I have been testing NanoClaw since the Better Stack walkthrough and the Jordan Urbs install demo put it on my radar in February and March. After a week of running it on a Mac and a Linux VPS, the punchline is simple: NanoClaw is not the most powerful personal agent, but it is the most defensible one. This guide covers what NanoClaw is, why it exists, how to install it on Mac, Linux, or a VPS, and the workflow that makes it more interesting than the dependency count suggests.
Key Takeaways
- NanoClaw is ~500 lines of code versus OpenClaw's 430,000, making it fully readable and auditable in an afternoon.
- Every skill runs inside Apple Container (Mac) or Docker (Linux), so a compromised tool cannot touch your host system by design.
- The 5-minute container timeout is a deliberate security feature, not a limitation, capping blast radius if a rogue process lingers.

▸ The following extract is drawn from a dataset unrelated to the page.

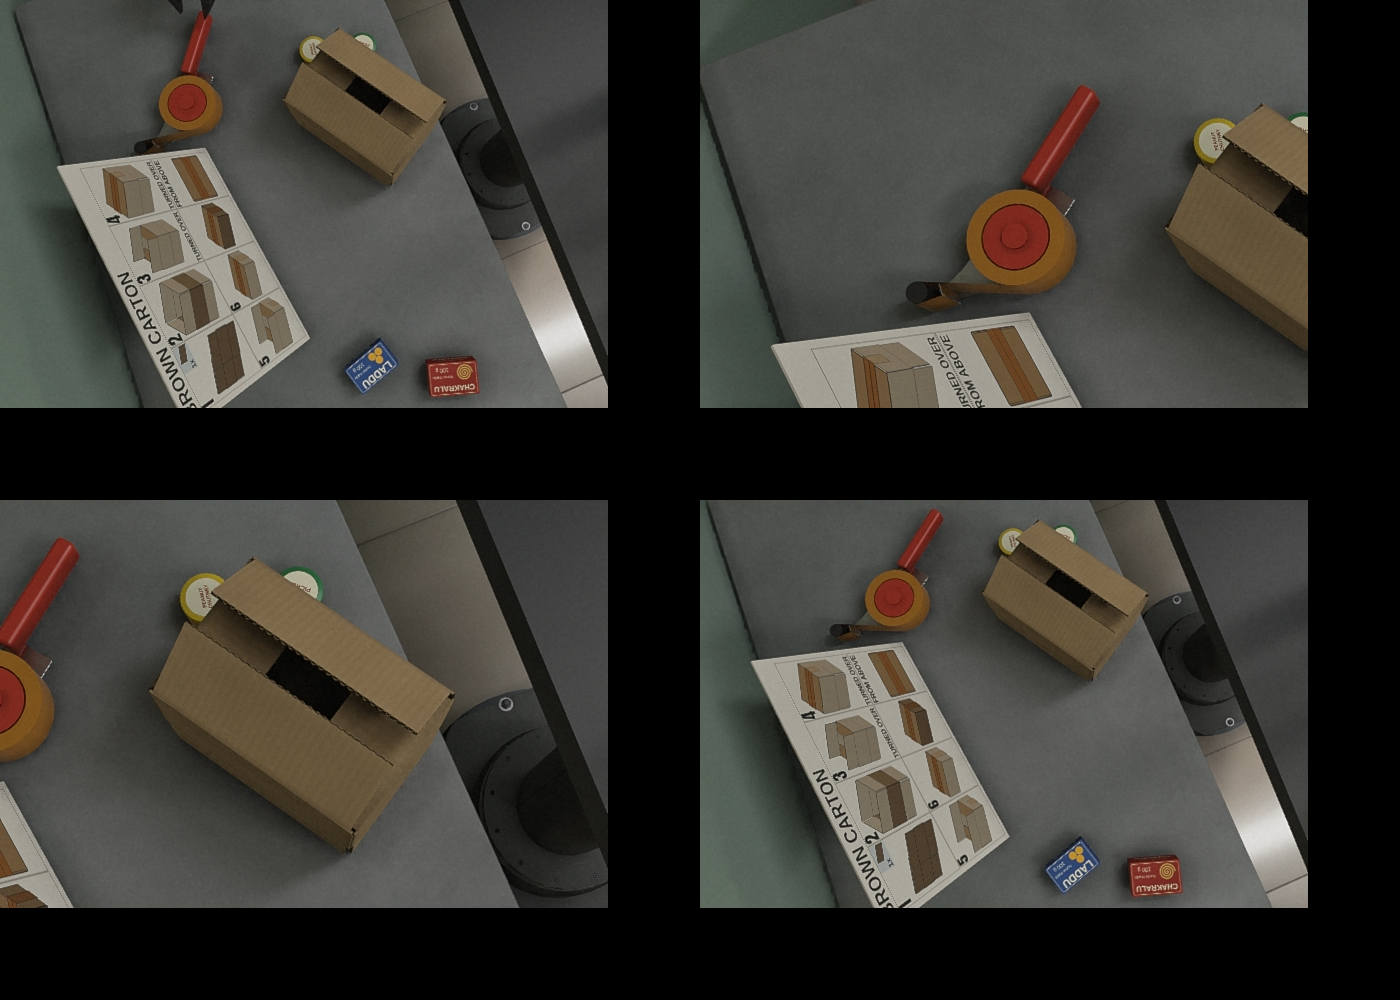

- NanoClaw is self-extending: ask the agent to add a new capability and it calls Claude Code to write, test, and register the new tool itself.
- It locks in to Anthropic-only models via the Claude Agent SDK, which is a clear trade-off: simpler architecture, zero provider flexibility.
- Cisco data shows 26% of organisations cite skill gaps as their top AI blocker, positioning personal agents like NanoClaw as a direct answer to that problem.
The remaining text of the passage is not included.